Mirror Worlds, Shadowlands and Urban Doppelgängers

Spezialthemen Computational Design II

“Nothing exists or happens in the one Valdrada that the other Valdrada does not repeat, because the city was so constructed that its every point would be reflected in its mirror, and the Valdrada down in the water contains not only all the flutings and juttings of the facades that rise above the lake, but also the rooms’ interiors with ceilings and floors, the perspective of the halls, the mirrors of the wardrobes. […] Even when lovers twist their naked bodies, skin against skin, seeking the position that will give one the most pleasure in the other, even when murderers plunge the knife into the black veins of the neck and more dotted blood pours out the more they press the blade that slips between the tendons, it is not so much their copulating or murdering that matters as the copulating or murdering of the images, limpid and cold in the mirror.”

Italo Calvino “Invisible Cities”, Cities & Eyes 7

 

Like Calvino’s invisible citizens, we do not inhabit merely one physical city. Digital shadows and virtual twin cities are already part of our lived urban experience. Often presented as apolitical technologies or innovation, these “mirror worlds” also reflect urban imaginaries and gothic aspirations: The haunting doppelgänger, the inescapable matrix, and the all-seeing panopticon... Thus, urban digitization appears less as an issue for technical optimization but rather as a medium for architectural hallucination and speculative design.

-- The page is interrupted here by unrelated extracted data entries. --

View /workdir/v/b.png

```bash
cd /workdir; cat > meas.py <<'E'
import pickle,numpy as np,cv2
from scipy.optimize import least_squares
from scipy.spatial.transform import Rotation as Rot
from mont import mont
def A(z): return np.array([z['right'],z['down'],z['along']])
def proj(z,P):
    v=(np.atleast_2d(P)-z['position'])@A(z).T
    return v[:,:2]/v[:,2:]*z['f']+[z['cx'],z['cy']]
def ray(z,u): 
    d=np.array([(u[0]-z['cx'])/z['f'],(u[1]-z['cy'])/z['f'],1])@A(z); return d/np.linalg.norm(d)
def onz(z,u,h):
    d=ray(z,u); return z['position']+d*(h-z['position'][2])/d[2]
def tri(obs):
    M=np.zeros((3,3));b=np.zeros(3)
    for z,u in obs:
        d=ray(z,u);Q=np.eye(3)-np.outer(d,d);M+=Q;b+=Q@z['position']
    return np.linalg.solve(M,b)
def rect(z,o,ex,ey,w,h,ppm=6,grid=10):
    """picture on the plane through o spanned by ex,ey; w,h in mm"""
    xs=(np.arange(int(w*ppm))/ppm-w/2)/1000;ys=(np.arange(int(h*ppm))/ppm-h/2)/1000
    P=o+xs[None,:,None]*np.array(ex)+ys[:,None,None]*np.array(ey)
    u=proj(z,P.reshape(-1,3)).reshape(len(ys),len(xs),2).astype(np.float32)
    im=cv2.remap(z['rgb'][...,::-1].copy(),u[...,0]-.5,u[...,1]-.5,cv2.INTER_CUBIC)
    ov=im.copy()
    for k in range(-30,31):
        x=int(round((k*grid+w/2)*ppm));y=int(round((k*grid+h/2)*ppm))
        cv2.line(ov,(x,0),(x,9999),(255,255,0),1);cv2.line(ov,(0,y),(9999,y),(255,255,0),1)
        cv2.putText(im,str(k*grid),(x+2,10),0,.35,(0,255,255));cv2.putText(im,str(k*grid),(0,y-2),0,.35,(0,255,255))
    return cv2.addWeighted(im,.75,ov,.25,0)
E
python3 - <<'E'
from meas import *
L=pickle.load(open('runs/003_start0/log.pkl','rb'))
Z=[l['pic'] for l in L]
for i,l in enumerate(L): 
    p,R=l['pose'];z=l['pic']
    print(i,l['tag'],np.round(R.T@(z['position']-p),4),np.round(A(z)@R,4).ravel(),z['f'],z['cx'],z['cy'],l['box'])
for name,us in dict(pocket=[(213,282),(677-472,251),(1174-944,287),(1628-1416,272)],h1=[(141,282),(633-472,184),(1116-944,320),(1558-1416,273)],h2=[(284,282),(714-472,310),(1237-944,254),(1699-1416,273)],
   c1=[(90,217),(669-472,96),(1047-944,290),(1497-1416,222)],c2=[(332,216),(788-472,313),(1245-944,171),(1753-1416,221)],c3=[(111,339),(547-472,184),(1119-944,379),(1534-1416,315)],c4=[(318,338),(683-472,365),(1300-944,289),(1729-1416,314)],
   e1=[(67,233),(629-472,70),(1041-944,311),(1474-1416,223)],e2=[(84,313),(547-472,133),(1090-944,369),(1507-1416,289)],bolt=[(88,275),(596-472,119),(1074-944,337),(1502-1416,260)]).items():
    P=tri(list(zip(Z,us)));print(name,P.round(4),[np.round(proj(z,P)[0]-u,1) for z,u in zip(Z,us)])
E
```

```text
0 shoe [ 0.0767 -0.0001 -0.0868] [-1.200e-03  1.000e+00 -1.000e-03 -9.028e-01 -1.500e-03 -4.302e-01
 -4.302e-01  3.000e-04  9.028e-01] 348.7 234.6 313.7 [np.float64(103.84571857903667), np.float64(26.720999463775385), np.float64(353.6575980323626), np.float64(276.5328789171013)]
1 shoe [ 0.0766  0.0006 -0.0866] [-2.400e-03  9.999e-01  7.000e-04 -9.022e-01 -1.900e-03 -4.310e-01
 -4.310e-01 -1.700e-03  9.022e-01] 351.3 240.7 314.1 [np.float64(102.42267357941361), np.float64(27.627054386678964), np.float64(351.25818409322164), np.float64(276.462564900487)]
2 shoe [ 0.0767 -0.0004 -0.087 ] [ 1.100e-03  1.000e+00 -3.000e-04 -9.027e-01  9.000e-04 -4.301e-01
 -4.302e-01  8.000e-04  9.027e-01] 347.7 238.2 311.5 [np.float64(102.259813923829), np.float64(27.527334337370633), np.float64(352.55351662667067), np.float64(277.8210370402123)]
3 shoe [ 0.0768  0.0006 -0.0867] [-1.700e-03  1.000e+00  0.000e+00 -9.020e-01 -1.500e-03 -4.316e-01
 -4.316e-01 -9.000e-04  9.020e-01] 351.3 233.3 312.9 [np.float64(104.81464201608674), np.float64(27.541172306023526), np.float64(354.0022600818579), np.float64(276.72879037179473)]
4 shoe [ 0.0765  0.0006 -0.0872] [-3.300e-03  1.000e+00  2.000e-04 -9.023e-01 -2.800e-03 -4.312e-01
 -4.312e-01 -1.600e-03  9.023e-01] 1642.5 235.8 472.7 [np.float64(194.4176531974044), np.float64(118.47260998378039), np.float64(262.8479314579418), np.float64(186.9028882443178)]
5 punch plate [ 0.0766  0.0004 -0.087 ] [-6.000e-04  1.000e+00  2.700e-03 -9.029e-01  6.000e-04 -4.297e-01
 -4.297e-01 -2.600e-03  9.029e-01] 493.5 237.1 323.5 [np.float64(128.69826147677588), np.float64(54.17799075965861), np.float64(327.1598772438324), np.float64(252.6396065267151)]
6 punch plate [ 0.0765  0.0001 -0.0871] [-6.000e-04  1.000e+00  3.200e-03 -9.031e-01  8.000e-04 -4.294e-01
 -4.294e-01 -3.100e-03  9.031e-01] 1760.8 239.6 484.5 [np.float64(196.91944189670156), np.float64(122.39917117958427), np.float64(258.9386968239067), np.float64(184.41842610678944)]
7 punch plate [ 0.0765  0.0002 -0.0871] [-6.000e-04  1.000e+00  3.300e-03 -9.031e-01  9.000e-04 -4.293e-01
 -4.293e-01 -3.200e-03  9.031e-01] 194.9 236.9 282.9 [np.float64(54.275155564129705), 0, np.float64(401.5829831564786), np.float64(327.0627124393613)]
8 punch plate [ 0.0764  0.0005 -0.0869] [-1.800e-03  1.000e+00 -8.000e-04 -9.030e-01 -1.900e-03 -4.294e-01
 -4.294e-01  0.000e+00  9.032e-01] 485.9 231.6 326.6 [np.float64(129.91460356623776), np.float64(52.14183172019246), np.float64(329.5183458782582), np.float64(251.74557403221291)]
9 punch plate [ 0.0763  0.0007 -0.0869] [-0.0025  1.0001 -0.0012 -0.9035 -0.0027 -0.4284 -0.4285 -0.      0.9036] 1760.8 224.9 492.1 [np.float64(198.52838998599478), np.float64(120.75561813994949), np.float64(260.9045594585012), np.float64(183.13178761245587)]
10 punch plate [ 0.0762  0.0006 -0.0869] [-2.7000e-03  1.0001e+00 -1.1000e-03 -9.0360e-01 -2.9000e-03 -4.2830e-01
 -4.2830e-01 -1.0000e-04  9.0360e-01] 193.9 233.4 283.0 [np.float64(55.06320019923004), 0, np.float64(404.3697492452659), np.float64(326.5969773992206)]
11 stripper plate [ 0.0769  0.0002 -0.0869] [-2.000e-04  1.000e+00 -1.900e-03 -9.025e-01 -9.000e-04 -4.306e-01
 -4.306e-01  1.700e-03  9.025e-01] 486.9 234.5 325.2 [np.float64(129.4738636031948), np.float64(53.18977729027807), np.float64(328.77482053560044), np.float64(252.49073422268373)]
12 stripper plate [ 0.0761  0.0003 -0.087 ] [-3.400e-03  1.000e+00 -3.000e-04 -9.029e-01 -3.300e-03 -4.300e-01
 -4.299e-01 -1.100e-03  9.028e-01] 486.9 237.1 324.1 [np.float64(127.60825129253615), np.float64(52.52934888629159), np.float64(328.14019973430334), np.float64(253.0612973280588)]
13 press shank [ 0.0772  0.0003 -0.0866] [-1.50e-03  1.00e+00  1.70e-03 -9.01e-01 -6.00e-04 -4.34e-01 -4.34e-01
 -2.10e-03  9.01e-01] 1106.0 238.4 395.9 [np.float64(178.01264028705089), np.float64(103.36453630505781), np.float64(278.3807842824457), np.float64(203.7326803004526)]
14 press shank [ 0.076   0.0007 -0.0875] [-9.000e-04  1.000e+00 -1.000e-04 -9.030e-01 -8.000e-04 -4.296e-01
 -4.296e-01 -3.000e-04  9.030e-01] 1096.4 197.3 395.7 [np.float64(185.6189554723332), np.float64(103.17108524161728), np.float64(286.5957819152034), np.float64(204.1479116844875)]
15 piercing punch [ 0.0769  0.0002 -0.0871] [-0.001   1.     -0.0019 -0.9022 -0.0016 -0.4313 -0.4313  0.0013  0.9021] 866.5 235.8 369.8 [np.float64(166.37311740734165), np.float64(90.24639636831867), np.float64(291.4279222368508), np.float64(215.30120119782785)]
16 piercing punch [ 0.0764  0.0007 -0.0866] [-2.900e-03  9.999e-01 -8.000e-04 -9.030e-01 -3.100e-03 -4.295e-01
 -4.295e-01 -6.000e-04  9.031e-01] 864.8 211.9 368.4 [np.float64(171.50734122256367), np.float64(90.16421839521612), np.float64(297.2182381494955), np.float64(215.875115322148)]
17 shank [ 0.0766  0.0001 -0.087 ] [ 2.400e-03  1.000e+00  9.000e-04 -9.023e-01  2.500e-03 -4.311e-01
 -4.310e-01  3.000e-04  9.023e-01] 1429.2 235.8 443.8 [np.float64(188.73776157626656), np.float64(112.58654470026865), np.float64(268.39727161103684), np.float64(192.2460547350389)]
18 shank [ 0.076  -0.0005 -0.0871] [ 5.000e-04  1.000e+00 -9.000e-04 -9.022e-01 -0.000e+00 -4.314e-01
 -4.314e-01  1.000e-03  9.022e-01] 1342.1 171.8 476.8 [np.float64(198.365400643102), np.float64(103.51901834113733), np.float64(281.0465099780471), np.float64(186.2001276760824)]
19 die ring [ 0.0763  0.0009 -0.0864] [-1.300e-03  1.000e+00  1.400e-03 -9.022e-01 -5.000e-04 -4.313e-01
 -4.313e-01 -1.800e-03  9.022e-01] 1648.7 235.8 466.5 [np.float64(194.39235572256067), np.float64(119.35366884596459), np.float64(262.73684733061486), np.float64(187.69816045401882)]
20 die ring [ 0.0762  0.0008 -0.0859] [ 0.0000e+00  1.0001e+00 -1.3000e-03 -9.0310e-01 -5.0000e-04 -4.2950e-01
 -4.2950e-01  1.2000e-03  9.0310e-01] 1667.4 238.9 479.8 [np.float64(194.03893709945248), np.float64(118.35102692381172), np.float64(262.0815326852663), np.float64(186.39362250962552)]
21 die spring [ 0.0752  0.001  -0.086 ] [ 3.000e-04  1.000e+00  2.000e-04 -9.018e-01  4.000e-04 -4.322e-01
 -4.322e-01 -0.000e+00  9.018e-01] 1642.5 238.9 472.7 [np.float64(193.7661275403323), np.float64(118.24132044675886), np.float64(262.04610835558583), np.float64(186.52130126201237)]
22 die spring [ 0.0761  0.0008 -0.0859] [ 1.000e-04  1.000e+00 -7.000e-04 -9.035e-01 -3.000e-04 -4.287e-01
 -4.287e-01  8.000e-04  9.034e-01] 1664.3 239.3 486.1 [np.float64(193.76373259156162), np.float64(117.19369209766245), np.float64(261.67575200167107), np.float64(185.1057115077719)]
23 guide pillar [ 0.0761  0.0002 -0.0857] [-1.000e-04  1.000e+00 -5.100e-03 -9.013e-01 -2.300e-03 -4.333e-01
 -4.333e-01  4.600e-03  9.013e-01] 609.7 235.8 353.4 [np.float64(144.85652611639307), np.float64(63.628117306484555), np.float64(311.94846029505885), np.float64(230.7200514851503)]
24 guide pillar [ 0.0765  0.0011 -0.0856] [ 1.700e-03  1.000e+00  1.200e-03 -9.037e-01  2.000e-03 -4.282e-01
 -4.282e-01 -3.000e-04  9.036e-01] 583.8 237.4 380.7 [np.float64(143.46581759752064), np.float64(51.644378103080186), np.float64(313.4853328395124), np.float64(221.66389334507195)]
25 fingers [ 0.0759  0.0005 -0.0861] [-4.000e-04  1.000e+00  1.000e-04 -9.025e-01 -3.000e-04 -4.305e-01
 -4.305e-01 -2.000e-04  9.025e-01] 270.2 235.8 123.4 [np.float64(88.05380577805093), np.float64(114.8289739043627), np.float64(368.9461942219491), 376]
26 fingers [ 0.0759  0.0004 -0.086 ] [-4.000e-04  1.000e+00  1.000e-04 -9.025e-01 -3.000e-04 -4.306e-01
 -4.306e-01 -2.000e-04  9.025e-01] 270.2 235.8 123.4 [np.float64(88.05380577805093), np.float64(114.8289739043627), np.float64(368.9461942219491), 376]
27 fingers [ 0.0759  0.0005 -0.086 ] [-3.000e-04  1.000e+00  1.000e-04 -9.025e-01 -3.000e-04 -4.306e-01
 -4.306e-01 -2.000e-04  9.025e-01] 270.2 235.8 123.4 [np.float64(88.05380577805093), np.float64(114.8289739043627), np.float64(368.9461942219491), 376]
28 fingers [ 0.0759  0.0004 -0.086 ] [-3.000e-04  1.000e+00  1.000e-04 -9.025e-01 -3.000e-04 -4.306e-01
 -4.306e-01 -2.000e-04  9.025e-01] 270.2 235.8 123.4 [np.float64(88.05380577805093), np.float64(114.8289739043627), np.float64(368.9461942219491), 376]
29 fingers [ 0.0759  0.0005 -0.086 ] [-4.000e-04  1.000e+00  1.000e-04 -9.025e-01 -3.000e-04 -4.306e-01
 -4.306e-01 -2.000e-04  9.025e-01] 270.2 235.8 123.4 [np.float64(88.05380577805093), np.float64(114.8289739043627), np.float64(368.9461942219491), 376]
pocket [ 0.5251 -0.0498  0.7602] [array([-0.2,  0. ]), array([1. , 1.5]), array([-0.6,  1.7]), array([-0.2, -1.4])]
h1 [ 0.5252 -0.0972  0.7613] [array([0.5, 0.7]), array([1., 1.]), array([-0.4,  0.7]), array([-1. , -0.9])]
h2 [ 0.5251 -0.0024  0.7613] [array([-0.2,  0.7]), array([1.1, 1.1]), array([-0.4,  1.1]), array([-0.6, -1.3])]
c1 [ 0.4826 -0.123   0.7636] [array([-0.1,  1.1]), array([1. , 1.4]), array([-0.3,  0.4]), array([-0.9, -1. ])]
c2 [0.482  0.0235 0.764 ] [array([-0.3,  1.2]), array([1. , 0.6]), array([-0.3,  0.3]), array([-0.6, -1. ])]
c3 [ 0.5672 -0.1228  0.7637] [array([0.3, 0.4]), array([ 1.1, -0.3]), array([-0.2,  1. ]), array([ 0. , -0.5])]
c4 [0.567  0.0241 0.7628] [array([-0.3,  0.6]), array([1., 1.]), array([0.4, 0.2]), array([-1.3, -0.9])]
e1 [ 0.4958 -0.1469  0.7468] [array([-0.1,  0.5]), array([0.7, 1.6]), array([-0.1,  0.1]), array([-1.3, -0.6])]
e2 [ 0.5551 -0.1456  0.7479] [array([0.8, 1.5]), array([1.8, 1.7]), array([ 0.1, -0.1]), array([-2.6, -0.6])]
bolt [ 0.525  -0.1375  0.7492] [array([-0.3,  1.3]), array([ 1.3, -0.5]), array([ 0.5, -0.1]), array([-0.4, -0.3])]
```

“Mirror Worlds, Shadowlands and Urban Doppelgängers” takes place in collaboration with the XR HUB Bavaria within the project XR STAGE (https://xrhub-bavaria.de/topic/xrstage/) - an initiative to promote new media in art and culture. We will build upon the Augmented Reality Platform "AR-VOS" (https://www.ar-vos.com/) by the artists Tamiko Thiel and Peter Graf. Together with Tamiko, Peter, and experts from the XR Hub, we will experiment with XR-media (like Augmented Reality) through hands-on workshops and experimental design approaches. By this, we will explore hybrid experiences of superimposing and intersecting physical and virtual urban worlds.

During the Semester, we will explore urban mirror worlds and digital twin cities through architectural utopias, science fiction, and old-school horror. Together we will conceive and design our own virtual “mirror cabinet” – gathering data, building digital worlds, and scanning spaces. Lastly, we engage with XR-media to materialize these virtual worlds in concrete urban spaces. The resulting projects will be presented and tested at the Festival der Zukunft at the Deutsches Museum in July.

Programming experience is not required for this course, but we expect intrinsic motivation to explore these topics. The hardware necessary for the workshops will be provided.